By SUSAN TAYLOR MARTIN
Published November 27, 2003
BAGHDAD - The other night, I was checking e-mail in the hotel's Internet cafe when a voice behind me asked: "When is Thanksgiving?"
I was briefly taken aback until I realized the speaker was a British reporter - why would he know the date of a uniquely American holiday? And I was further surprised when I realized I had to stop and think before saying: "This Thursday."
For foreign journalists in Baghdad, days tend to run together - a blur of interviews, traffic jams, equipment problems, power outages and endless searches for the one person in a city of 5-million who has the answer to whatever it is you're looking for. But the reporter's question threw me into a different state of mind. Thanksgiving was coming up, and how were photographer Kinfay Moroti and I going to celebrate?
We're staying in a small suite hotel where each unit has a kitchen. As my family can testify, I'm no great shakes as a cook but I figured we could put together a reasonable facsimile of a Thanksgiving dinner. The markets are full of fresh produce for salad and apples for pie. In lieu of cranberry sauce, we could mix a little sugar with tart red pomegranate seeds. We had brought Rusk toast from Kuwait that could be crumbled and cooked with herbs for the stuffing. And gravy would be easy to make from the turkey drippings.
"I could get into turkey," said Kinfay, usually a vegetarian.
But where would we get the turkey?
Ala, our translator, had the answer. On the way from one interview to another Monday, we stopped at the Al-Melhan souk in west Baghdad, the big outdoor market where Iraqis come from all over to buy their fresh meat and fish.
This is not a place for the faint-hearted or members of PETA (People for the Ethical Treatment of Animals). Sheep are sold live, then slaughtered and skinned on the spot. It's enough to make you swear off lamb forever.
Ala led us past big tubs full of gasping carp, rickety crates crammed with chickens and finally to a small pen carpeted with dirt, bird seed and downy white feathers. In the corner, three turkeys - two brown and one mosty white - strutted around.
How much? One turkey would be 24,000 dinars, about $12. If we took two, we'd get a 2,000 dinar discount. The price included execution.
"Like this," said Mohammed Gasim, a butcher, pulling a knife from his waistband and making a slitting motion across his throat.
These seemed to be the only turkeys in the market, and Jamela Gwmais, who sells chickens from a nearby stall, explained why. Most Iraqis can't afford to eat turkey because it costs six times as much as chicken. Thus turkey is considered a delicacy, either stuffed with rice and roasted in the oven, or cut into pieces and fried in oil.
"Some people collect the feathers and make pillows," she said.

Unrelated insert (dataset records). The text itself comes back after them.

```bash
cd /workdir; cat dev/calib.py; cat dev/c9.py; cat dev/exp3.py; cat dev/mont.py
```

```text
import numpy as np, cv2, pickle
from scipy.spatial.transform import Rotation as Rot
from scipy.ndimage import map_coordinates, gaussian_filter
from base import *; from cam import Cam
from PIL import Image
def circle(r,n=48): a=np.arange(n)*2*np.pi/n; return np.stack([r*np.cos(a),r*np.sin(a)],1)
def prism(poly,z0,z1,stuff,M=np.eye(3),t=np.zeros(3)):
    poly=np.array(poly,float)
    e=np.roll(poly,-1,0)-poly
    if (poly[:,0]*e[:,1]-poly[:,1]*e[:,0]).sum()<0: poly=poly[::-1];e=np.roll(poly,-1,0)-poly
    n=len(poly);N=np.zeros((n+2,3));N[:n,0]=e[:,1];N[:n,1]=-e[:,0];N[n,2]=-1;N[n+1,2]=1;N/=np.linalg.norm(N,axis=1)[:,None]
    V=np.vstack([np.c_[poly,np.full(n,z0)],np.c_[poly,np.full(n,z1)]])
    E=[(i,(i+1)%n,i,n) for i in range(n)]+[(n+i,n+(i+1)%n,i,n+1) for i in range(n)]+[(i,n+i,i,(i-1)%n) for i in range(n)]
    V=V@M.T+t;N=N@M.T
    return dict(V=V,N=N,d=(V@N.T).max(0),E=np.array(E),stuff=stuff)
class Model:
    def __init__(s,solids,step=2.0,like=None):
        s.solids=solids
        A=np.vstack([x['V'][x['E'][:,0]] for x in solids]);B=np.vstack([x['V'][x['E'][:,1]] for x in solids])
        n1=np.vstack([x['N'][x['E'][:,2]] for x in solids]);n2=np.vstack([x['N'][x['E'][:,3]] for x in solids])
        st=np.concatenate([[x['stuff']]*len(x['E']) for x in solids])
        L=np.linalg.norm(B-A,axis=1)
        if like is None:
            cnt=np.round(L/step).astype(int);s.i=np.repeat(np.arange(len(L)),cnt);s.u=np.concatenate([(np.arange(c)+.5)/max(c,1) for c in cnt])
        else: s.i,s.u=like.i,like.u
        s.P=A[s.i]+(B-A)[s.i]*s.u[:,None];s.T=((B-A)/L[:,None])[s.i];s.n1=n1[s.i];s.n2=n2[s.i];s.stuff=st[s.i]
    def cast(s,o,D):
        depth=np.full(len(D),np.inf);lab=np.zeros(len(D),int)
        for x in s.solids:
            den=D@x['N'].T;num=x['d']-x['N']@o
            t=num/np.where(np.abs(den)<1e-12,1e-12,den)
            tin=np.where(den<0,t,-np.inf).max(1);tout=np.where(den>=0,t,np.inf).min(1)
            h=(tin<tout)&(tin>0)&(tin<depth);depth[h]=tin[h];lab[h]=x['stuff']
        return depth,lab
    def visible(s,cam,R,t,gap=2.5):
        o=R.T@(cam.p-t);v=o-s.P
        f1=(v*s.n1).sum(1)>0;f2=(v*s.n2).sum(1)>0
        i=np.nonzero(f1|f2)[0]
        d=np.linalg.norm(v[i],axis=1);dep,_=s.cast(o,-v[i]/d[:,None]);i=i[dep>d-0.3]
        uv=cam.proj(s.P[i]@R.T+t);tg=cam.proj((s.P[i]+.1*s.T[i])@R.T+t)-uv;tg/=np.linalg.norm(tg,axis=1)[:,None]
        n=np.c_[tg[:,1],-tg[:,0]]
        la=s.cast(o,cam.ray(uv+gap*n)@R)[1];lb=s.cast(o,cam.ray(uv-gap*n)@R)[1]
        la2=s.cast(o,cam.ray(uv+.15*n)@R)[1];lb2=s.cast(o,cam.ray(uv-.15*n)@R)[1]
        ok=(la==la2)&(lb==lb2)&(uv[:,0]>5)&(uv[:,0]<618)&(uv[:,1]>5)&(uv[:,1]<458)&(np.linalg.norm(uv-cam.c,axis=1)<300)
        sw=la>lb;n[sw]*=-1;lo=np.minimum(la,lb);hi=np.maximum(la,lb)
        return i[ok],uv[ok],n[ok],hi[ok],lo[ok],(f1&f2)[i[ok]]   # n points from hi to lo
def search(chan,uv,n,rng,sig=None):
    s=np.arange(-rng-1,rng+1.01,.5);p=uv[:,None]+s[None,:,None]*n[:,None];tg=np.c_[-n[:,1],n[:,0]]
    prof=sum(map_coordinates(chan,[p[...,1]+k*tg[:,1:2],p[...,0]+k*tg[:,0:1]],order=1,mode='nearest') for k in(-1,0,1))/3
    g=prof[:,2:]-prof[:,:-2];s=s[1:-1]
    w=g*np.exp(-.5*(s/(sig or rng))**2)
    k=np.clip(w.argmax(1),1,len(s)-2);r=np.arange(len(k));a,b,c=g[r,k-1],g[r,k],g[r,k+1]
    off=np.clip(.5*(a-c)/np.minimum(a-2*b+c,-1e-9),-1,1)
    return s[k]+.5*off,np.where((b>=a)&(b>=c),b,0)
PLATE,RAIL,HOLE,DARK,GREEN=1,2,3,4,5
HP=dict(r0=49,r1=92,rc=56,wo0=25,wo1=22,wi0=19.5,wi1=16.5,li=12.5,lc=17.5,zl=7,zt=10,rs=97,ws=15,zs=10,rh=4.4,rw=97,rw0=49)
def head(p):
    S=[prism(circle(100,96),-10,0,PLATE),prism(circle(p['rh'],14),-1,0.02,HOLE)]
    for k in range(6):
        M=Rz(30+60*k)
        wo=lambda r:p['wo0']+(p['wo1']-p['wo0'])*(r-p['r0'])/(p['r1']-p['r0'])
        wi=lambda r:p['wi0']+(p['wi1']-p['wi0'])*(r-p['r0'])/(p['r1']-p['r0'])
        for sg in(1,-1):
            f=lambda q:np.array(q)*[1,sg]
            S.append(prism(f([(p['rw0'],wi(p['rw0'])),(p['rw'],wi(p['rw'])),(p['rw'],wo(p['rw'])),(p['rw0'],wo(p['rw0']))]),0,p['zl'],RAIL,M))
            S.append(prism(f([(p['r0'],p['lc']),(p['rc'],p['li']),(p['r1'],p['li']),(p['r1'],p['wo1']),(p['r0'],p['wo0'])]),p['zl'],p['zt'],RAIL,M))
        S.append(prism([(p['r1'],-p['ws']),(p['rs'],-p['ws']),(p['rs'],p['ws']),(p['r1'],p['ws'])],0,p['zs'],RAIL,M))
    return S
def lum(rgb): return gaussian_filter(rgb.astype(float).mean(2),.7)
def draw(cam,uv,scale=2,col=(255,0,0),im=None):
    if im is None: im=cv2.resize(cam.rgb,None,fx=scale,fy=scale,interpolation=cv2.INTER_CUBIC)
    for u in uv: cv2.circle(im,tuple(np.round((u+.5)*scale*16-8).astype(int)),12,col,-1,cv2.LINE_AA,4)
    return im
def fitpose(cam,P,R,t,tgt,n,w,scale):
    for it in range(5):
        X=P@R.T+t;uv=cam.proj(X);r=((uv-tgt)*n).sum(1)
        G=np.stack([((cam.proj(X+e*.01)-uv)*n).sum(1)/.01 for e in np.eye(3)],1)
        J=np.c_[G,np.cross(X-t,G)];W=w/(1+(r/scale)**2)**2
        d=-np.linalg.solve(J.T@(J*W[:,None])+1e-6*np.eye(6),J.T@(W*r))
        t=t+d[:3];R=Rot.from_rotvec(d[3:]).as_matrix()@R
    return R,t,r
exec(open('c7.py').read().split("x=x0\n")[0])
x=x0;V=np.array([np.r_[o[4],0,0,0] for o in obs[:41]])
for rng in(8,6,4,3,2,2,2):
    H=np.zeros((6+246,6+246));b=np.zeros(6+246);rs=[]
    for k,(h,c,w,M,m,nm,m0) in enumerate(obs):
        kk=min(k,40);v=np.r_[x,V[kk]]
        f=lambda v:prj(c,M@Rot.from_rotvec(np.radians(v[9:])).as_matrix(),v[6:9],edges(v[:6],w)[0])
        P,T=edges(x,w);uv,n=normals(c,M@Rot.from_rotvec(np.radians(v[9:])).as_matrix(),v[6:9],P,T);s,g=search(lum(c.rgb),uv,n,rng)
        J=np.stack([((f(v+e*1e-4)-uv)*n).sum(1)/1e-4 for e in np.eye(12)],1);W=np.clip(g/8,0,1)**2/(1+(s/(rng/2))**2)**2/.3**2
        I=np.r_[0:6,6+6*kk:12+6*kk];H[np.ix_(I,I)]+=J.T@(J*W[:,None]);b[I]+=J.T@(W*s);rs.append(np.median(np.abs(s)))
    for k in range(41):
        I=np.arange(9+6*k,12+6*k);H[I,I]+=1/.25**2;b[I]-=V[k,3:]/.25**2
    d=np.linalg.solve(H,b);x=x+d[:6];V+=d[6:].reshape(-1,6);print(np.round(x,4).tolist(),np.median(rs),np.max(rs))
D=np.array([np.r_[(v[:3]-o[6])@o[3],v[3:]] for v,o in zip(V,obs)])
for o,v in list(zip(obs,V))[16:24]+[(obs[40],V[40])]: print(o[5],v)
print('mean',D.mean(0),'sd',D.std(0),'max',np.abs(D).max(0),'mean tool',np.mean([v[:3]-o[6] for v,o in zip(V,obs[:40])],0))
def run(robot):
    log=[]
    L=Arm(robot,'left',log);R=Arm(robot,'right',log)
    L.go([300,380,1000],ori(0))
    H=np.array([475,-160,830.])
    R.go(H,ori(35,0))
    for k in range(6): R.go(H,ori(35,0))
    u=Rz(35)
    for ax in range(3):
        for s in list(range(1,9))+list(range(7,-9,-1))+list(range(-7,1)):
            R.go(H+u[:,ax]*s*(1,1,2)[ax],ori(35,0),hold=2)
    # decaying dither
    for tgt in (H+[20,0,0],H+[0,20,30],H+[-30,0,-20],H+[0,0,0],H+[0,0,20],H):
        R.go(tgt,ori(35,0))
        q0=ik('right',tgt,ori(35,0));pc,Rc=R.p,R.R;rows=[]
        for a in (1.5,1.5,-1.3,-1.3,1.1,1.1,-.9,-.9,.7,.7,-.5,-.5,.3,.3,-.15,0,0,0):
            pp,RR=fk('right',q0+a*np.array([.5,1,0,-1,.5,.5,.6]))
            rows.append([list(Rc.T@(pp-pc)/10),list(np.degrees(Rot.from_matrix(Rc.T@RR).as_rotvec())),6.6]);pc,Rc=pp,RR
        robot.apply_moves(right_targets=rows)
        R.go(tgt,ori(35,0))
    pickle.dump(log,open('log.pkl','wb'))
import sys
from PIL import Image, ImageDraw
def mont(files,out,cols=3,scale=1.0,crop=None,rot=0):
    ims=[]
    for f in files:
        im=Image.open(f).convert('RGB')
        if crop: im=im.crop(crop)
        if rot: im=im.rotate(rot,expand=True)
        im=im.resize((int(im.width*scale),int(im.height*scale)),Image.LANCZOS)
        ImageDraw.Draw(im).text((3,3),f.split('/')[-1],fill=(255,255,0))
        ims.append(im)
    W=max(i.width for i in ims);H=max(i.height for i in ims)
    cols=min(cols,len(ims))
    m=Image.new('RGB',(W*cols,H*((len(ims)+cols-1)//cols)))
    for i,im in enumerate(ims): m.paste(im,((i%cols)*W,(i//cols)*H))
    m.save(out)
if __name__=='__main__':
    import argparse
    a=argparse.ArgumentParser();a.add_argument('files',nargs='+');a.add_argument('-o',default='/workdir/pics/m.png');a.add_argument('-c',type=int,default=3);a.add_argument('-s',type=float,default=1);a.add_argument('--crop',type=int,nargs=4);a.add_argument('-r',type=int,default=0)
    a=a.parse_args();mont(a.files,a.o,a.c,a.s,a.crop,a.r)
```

I wondered about the beds at the hotel. Pushing that thought out of mind, I looked at the white turkey. It looked at me. "You're as out of place here as we are," it seemed to be saying.
In that instant, we bonded. If Ole Whitey and his pals ended up on somebody's dinner table Thursday, it wasn't going to be ours.
So we still had the dilemma of what to eat on Thanksgiving. This year, it coincides with Eid al-Fitr, the three-day Muslim holiday that marks the end of the holy month of Ramadan. Muslims who have fasted all month from dawn to dark celebrate with lavish feasts.
At the start of Eid, we were invited to the home of an Iraqi family we met last spring. Kinfay and I agreed - this would be our Thanksgiving dinner even if it came a few days early and didn't look anything like the spread in a Publix ad.
The hostess pulled out all the stops. There were almost a dozen salads and dishes, including baba ghanouj, an eggplant dip and two types of hummus. We leaned back in our chairs, thoroughly sated, when she announced she would now be serving the main course.
Out came vegetables with potatoes. Enormous legs of lamb. (Lamb!) Baked chicken. A mountain of delicious yellow rice with raisins and pistachios. As happens all the time in Baghdad, the power went out so we dined by candlelight - red candles with little snowmen on them. Even if few people here celebrate it, the candles were a reminder that Christmas is just around the corner.
All in all, it was a wonderful evening. But as helicopters droned overhead, the thing to be truly thankful for was that we would soon be able to leave, unlike the millions of Iraqis still struggling to get by and the tens of thousands of soldiers never knowing when a rocket or car bomb might be aimed their way.
"Is this your first Thanksgiving away from home?" we asked one soldier, Sgt. Shawn Halo of Bradenton.
"No way," he replied with a sad, little laugh, "Bosnia, Kosovo, Iraq - you name it."